Review Summary: "Fight the real enemy!" - Sinead O' Connor
Nowadays, when it comes to dance-punk, most people don't have issues with it, they have weekly subscriptions. It seems that any quality band in the genre has to work overtime to achieve apt recognition, while a myriad of inferiors are held of the same commercial regard as the aforementioned. These inferior groups are often shallow, irritating outfits capable of creating one or two decent tracks and scores of scathing, synth-driven songs that focus far too much on commercial acceptance than artistic value. Case in point, The Bravery.
Beginning in 2003, and since then dabbling in sounds affiliated with not only alternative and indie, but post-punk revival as well, The Bravery have always been capable of creating some radio-friendly hits. However, these “semi-gems” are located amongst a myriad of songs that have been conceived and executed at a far higher caliber by bands of superior status. Therefore, it is not very difficult to understand why The Bravery have had less mainstream success than bands such as The Killers and even Shiny Toy Guns to some extent. Another factor to The Bravery’s lack of appeal is the fact that they, unlike the ideal path of a band, constantly regress. One would hope that Stir The Blood
would halt this cyclic regression, but of course, The Bravery’s predictability knows no bounds.

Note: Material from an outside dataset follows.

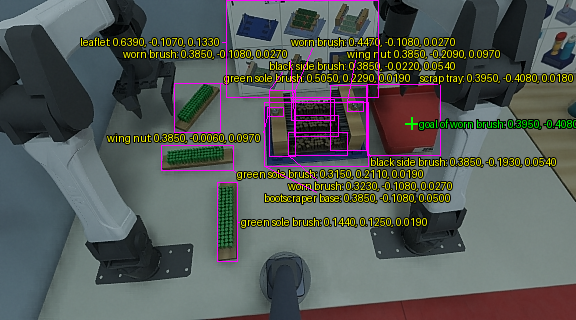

Each song on this album is so pathetically predictable that it’s hard not to find yourself succumbing to boredom. Even the undeniably catchy pulse that is exhibited on tracks like “Hate***” seems relatively expected. It’s almost as if The Bravery want
you to be able to predict every minor detail of their music while retaining all the pop sensibilities within their cynical form of dance-punk. Endicott’s vocal stylings still alternate from an adenoidal pitch to a poor attempt a croon. The pace he sings is typical; the lyrics he sings and abhorrent and trite. On the flip side, the occasional flourishes of technicality on the guitar and drums are nice, but they are few and far between. Another negative is the fact that the synthesizer is used as a mode for masochism rather than one of enjoyment or fascination. The excitement found in this formula is diaphanous, and thus Stir The Blood
is a release destitute of originality.
On “Adored” the aforementioned vocal stylings fail to impress, and by the time the electric feel infects (in the H1N1 sort of way) the listener on “Song For Jacob” it is obvious that The Bravery tithe very little originality. Granted, the band do occasionally tap into some unexpected form of innovation shown best on “Sugar Pill” and “She’s So Bendable”. The latter is a placid electric-rock ballad that makes the heaps of recurring, vocal angst seem apt, even somewhat enjoyable. The former is a folksy song that changes the pace, thus making it the most memorable of the tracks exhibited here. However, for every action, there is an equal and opposite reaction. Case in point, “Red Hands And White Knuckles” takes similarities from Shiny Toy Guns (a group that is arguably more desirable than The Bravery for the simple fact that The Bravery imitates their sound on this track). However, said track is hindered by the very flaw that so many of the tracks on the album suffer from. This plague is a series of scatter-shot, sideways allusions to several other outfits. Each allusion of course has been drastically improved by the evident Midas Touch that The Bravery possesses.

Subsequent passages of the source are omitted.